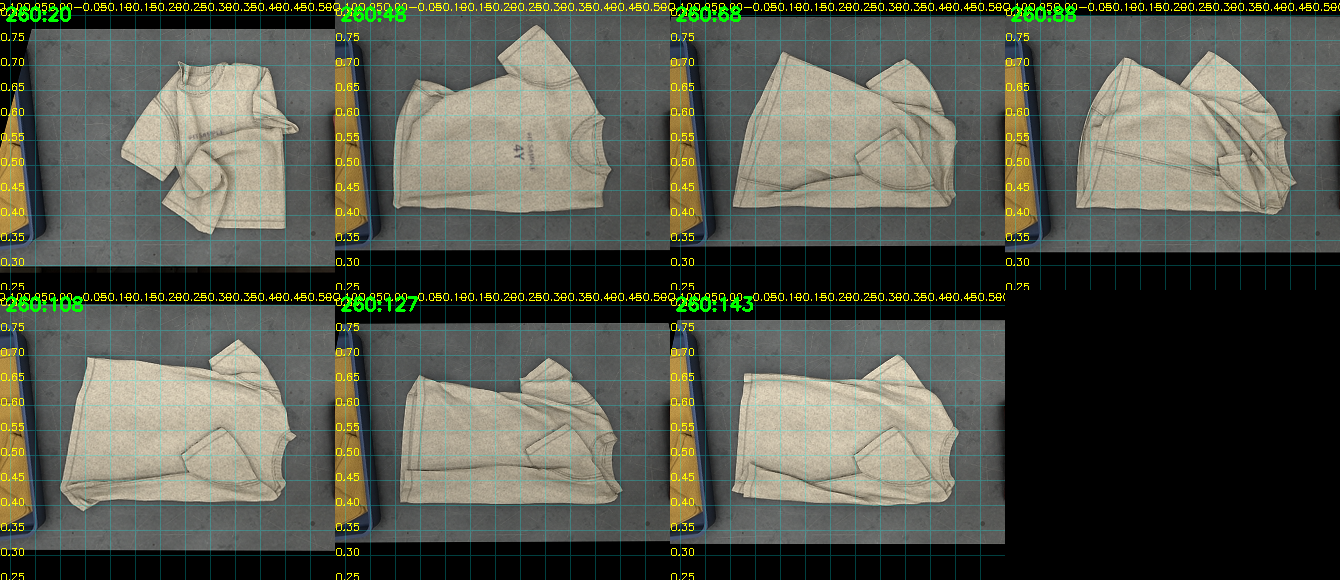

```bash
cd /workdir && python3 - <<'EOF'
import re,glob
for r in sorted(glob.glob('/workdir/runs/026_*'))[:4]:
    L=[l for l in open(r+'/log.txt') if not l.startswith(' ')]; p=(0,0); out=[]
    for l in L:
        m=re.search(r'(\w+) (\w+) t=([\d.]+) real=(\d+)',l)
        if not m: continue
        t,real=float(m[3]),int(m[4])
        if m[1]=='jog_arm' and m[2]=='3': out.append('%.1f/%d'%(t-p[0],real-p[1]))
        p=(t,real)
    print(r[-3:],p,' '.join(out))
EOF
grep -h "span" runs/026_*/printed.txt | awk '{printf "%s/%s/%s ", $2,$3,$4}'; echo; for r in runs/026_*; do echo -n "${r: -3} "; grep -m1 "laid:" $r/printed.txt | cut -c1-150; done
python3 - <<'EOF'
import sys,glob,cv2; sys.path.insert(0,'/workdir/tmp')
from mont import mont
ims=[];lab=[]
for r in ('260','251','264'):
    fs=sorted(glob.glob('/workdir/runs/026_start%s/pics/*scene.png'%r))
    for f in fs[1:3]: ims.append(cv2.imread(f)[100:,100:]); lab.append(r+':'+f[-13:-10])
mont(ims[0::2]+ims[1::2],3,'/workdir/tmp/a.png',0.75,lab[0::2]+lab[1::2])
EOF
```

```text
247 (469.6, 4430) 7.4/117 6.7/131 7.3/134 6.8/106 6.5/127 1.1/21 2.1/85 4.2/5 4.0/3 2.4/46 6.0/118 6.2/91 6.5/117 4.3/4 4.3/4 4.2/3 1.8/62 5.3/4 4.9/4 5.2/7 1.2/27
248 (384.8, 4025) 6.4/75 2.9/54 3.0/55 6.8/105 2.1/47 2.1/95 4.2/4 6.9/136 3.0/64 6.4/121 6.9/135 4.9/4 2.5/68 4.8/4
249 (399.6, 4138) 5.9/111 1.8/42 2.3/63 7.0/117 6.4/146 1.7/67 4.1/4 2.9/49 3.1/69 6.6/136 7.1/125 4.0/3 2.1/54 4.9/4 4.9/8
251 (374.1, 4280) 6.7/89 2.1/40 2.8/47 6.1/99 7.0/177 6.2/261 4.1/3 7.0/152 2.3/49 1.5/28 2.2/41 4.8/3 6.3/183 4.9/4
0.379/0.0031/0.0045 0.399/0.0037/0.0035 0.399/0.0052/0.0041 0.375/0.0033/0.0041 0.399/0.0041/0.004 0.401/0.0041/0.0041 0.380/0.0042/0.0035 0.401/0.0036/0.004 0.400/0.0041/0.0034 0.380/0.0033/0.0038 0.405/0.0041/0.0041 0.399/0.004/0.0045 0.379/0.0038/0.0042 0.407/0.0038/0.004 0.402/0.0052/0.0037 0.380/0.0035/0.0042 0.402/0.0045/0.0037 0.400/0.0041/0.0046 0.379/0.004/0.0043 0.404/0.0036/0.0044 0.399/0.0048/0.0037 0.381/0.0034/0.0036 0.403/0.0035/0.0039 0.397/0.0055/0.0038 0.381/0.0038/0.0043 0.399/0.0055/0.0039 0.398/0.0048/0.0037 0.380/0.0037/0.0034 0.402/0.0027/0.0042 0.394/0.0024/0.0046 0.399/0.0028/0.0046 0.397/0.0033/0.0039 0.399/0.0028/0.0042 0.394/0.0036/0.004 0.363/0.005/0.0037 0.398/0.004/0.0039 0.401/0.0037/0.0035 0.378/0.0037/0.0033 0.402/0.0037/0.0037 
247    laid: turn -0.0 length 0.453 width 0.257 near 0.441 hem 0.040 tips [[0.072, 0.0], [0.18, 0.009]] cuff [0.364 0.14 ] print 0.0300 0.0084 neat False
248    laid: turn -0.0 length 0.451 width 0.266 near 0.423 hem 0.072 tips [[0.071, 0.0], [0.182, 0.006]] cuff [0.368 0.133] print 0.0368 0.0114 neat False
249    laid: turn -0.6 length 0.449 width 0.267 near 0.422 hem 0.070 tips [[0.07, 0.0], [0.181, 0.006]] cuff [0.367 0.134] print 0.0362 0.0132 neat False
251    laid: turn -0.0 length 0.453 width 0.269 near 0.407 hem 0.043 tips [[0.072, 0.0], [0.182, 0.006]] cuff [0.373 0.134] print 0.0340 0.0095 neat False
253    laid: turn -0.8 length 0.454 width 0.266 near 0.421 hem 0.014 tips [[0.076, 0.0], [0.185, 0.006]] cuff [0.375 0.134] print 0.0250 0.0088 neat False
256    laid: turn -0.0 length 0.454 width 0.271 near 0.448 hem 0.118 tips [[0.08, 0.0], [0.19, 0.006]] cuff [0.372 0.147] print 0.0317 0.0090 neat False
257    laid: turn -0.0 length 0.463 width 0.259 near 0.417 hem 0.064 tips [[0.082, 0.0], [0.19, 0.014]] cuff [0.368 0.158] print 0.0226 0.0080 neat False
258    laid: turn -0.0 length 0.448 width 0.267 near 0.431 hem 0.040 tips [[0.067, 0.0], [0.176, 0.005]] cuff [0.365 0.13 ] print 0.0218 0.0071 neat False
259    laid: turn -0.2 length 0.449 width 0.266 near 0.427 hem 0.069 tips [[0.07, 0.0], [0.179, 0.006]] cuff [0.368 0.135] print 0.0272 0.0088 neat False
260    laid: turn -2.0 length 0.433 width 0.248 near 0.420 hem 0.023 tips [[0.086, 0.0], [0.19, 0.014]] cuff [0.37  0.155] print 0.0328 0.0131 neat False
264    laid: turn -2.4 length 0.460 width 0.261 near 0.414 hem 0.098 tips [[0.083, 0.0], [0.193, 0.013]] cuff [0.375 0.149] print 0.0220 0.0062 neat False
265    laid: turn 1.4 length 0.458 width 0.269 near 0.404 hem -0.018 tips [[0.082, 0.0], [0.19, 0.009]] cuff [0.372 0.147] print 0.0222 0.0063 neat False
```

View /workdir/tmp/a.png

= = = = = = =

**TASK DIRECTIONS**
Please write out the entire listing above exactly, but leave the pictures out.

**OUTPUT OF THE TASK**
```bash
cd /workdir && python3 - <<'EOF'
import re,glob
for r in sorted(glob.glob('/workdir/runs/026_*'))[:4]:
    L=[l for l in open(r+'/log.txt') if not l.startswith(' ')]; p=(0,0); out=[]
    for l in L:
        m=re.search(r'(\w+) (\w+) t=([\d.]+) real=(\d+)',l)
        if not m: continue
        t,real=float(m[3]),int(m[4])
        if m[1]=='jog_arm' and m[2]=='3': out.append('%.1f/%d'%(t-p[0],real-p[1]))
        p=(t,real)
    print(r[-3:],p,' '.join(out))
EOF
grep -h "span" runs/026_*/printed.txt | awk '{printf "%s/%s/%s ", $2,$3,$4}'; echo; for r in runs/026_*; do echo -n "${r: -3} "; grep -m1 "laid:" $r/printed.txt | cut -c1-150; done
python3 - <<'EOF'
import sys,glob,cv2; sys.path.insert(0,'/workdir/tmp')
from mont import mont
ims=[];lab=[]
for r in ('260','251','264'):
    fs=sorted(glob.glob('/workdir/runs/026_start%s/pics/*scene.png'%r))
    for f in fs[1:3]: ims.append(cv2.imread(f)[100:,100:]); lab.append(r+':'+f[-13:-10])
mont(ims[0::2]+ims[1::2],3,'/workdir/tmp/a.png',0.75,lab[0::2]+lab[1::2])
EOF
```

```text
247 (469.6, 4430) 7.4/117 6.7/131 7.3/134 6.8/106 6.5/127 1.1/21 2.1/85 4.2/5 4.0/3 2.4/46 6.0/118 6.2/91 6.5/117 4.3/4 4.3/4 4.2/3 1.8/62 5.3/4 4.9/4 5.2/7 1.2/27
248 (384.8, 4025) 6.4/75 2.9/54 3.0/55 6.8/105 2.1/47 2.1/95 4.2/4 6.9/136 3.0/64 6.4/121 6.9/135 4.9/4 2.5/68 4.8/4
249 (399.6, 4138) 5.9/111 1.8/42 2.3/63 7.0/117 6.4/146 1.7/67 4.1/4 2.9/49 3.1/69 6.6/136 7.1/125 4.0/3 2.1/54 4.9/4 4.9/8
251 (374.1, 4280) 6.7/89 2.1/40 2.8/47 6.1/99 7.0/177 6.2/261 4.1/3 7.0/152 2.3/49 1.5/28 2.2/41 4.8/3 6.3/183 4.9/4
0.379/0.0031/0.0045 0.399/0.0037/0.0035 0.399/0.0052/0.0041 0.375/0.0033/0.0041 0.399/0.0041/0.004 0.401/0.0041/0.0041 0.380/0.0042/0.0035 0.401/0.0036/0.004 0.400/0.0041/0.0034 0.380/0.0033/0.0038 0.405/0.0041/0.0041 0.399/0.004/0.0045 0.379/0.0038/0.0042 0.407/0.0038/0.004 0.402/0.0052/0.0037 0.380/0.0035/0.0042 0.402/0.0045/0.0037 0.400/0.0041/0.0046 0.379/0.004/0.0043 0.404/0.0036/0.0044 0.399/0.0048/0.0037 0.381/0.0034/0.0036 0.403/0.0035/0.0039 0.397/0.0055/0.0038 0.381/0.0038/0.0043 0.399/0.0055/0.0039 0.398/0.0048/0.0037 0.380/0.0037/0.0034 0.402/0.0027/0.0042 0.394/0.0024/0.0046 0.399/0.0028/0.0046 0.397/0.0033/0.0039 0.399/0.0028/0.0042 0.394/0.0036/0.004 0.363/0.005/0.0037 0.398/0.004/0.0039 0.401/0.0037/0.0035 0.378/0.0037/0.0033 0.402/0.0037/0.0037 
247    laid: turn -0.0 length 0.453 width 0.257 near 0.441 hem 0.040 tips [[0.072, 0.0], [0.18, 0.009]] cuff [0.364 0.14 ] print 0.0300 0.0084 neat False
248    laid: turn -0.0 length 0.451 width 0.266 near 0.423 hem 0.072 tips [[0.071, 0.0], [0.182, 0.006]] cuff [0.368 0.133] print 0.0368 0.0114 neat False
249    laid: turn -0.6 length 0.449 width 0.267 near 0.422 hem 0.070 tips [[0.07, 0.0], [0.181, 0.006]] cuff [0.367 0.134] print 0.0362 0.0132 neat False
251    laid: turn -0.0 length 0.453 width 0.269 near 0.407 hem 0.043 tips [[0.072, 0.0], [0.182, 0.006]] cuff [0.373 0.134] print 0.0340 0.0095 neat False
253    laid: turn -0.8 length 0.454 width 0.266 near 0.421 hem 0.014 tips [[0.076, 0.0], [0.185, 0.006]] cuff [0.375 0.134] print 0.0250 0.0088 neat False
256    laid: turn -0.0 length 0.454 width 0.271 near 0.448 hem 0.118 tips [[0.08, 0.0], [0.19, 0.006]] cuff [0.372 0.147] print 0.0317 0.0090 neat False
257    laid: turn -0.0 length 0.463 width 0.259 near 0.417 hem 0.064 tips [[0.082, 0.0], [0.19, 0.014]] cuff [0.368 0.158] print 0.0226 0.0080 neat False
258    laid: turn -0.0 length 0.448 width 0.267 near 0.431 hem 0.040 tips [[0.067, 0.0], [0.176, 0.005]] cuff [0.365 0.13 ] print 0.0218 0.0071 neat False
259    laid: turn -0.2 length 0.449 width 0.266 near 0.427 hem 0.069 tips [[0.07, 0.0], [0.179, 0.006]] cuff [0.368 0.135] print 0.0272 0.0088 neat False
260    laid: turn -2.0 length 0.433 width 0.248 near 0.420 hem 0.023 tips [[0.086, 0.0], [0.19, 0.014]] cuff [0.37  0.155] print 0.0328 0.0131 neat False
264    laid: turn -2.4 length 0.460 width 0.261 near 0.414 hem 0.098 tips [[0.083, 0.0], [0.193, 0.013]] cuff [0.375 0.149] print 0.0220 0.0062 neat False
265    laid: turn 1.4 length 0.458 width 0.269 near 0.404 hem -0.018 tips [[0.082, 0.0], [0.19, 0.009]] cuff [0.372 0.147] print 0.0222 0.0063 neat False
```

View /workdir/tmp/a.png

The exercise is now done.